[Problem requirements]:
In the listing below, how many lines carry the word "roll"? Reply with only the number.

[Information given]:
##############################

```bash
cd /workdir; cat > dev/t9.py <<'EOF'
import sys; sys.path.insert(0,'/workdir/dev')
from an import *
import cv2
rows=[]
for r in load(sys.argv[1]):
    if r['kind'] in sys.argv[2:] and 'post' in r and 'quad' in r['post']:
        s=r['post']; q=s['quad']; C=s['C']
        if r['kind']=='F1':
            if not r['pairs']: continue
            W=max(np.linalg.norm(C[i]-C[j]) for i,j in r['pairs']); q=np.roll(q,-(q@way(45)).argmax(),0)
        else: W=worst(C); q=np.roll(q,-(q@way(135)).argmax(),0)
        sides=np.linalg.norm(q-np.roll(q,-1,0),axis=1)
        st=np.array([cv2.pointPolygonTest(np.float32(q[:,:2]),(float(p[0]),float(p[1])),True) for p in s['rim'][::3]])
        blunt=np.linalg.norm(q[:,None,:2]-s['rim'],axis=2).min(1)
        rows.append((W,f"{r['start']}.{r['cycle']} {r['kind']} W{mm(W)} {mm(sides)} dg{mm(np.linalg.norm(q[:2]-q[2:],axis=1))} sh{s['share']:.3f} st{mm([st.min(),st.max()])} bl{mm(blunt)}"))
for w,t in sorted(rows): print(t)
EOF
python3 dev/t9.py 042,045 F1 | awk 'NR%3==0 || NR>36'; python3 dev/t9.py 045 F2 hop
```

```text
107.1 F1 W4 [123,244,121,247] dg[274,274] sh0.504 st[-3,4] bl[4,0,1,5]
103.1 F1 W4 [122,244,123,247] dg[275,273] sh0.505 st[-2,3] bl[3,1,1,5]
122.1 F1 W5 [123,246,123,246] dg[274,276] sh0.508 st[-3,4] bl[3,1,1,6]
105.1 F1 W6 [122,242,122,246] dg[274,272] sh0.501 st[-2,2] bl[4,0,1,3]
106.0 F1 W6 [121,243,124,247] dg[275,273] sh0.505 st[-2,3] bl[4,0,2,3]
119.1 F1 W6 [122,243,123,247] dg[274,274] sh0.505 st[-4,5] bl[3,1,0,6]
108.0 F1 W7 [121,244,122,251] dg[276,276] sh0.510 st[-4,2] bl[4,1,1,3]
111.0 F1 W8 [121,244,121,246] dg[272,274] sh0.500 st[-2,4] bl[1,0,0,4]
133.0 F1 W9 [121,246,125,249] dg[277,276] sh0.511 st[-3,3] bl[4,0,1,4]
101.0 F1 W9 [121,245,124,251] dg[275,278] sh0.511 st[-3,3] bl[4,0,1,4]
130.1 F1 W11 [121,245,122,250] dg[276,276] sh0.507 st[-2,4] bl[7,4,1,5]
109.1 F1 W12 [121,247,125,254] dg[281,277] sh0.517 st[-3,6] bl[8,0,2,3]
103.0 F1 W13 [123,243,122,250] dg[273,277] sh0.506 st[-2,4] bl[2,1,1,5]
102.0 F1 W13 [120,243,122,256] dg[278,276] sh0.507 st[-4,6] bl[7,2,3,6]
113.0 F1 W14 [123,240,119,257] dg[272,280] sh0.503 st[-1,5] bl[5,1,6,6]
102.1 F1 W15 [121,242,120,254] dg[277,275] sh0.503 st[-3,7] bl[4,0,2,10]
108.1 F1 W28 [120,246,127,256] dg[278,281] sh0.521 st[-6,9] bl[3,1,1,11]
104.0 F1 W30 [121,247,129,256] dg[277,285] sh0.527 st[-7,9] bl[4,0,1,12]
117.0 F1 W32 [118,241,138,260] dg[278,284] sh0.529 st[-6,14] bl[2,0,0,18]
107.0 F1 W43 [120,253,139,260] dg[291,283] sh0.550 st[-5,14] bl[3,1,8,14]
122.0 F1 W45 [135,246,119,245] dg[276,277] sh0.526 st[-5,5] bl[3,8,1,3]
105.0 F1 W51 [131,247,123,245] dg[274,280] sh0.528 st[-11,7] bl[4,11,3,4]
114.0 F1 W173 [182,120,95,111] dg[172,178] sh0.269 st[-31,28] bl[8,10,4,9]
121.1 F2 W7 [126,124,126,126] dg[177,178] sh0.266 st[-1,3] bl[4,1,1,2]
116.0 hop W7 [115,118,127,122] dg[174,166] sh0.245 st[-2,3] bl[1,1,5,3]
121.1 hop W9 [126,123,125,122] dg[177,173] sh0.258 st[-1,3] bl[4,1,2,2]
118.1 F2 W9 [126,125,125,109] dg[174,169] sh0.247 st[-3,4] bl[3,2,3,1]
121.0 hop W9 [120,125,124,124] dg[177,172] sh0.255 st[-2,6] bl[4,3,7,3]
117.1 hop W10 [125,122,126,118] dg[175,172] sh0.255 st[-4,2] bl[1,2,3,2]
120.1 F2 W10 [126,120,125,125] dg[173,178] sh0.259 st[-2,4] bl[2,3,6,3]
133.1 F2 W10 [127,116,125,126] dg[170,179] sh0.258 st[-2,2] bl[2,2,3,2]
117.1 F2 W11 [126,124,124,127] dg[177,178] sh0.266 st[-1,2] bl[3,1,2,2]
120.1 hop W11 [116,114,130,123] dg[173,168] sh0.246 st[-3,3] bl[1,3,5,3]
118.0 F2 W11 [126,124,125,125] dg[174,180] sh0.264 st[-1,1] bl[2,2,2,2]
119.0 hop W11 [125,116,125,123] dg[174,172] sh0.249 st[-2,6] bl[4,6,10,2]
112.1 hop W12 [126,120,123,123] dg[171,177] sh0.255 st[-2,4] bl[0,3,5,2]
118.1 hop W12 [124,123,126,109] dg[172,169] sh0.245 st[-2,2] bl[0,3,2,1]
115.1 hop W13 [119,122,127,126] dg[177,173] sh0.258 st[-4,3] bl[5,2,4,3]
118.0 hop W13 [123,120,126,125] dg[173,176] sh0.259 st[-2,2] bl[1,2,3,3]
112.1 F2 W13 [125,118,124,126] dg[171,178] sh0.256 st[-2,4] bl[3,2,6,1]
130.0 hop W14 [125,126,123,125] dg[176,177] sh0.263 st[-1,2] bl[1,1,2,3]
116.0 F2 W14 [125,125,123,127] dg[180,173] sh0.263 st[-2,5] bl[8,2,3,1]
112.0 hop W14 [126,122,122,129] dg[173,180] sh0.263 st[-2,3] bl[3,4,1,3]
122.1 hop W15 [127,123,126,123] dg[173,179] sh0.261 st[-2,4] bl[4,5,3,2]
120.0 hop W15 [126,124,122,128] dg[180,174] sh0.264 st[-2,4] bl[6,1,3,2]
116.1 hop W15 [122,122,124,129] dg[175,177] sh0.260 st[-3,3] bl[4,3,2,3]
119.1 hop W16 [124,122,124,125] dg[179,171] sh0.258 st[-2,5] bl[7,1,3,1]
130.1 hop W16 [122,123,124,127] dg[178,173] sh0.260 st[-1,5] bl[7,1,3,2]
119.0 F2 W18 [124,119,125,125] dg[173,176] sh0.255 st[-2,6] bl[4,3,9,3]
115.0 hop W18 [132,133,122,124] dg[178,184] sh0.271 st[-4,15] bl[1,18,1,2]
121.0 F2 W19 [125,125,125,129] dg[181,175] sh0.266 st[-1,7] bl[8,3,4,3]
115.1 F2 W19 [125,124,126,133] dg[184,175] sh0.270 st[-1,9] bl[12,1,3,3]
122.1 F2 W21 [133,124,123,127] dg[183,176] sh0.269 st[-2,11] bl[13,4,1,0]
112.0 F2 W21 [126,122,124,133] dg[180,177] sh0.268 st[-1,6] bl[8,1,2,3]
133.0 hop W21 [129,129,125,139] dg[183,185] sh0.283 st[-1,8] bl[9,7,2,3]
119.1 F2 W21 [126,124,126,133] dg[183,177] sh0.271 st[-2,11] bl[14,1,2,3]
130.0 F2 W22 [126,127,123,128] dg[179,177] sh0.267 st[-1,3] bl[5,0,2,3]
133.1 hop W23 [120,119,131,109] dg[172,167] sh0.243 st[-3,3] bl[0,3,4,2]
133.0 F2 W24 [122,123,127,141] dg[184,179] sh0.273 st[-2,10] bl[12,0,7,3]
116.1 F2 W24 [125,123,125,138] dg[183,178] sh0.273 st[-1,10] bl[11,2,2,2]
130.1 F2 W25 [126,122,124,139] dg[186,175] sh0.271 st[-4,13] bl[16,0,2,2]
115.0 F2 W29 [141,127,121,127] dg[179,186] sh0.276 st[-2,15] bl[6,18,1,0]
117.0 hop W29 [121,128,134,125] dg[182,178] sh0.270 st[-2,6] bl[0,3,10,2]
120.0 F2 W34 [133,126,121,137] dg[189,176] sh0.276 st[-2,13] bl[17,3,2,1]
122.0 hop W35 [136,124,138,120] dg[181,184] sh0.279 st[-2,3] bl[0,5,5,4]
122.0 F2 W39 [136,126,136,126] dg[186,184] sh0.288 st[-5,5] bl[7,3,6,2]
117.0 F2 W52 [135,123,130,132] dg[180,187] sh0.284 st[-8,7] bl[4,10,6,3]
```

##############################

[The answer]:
3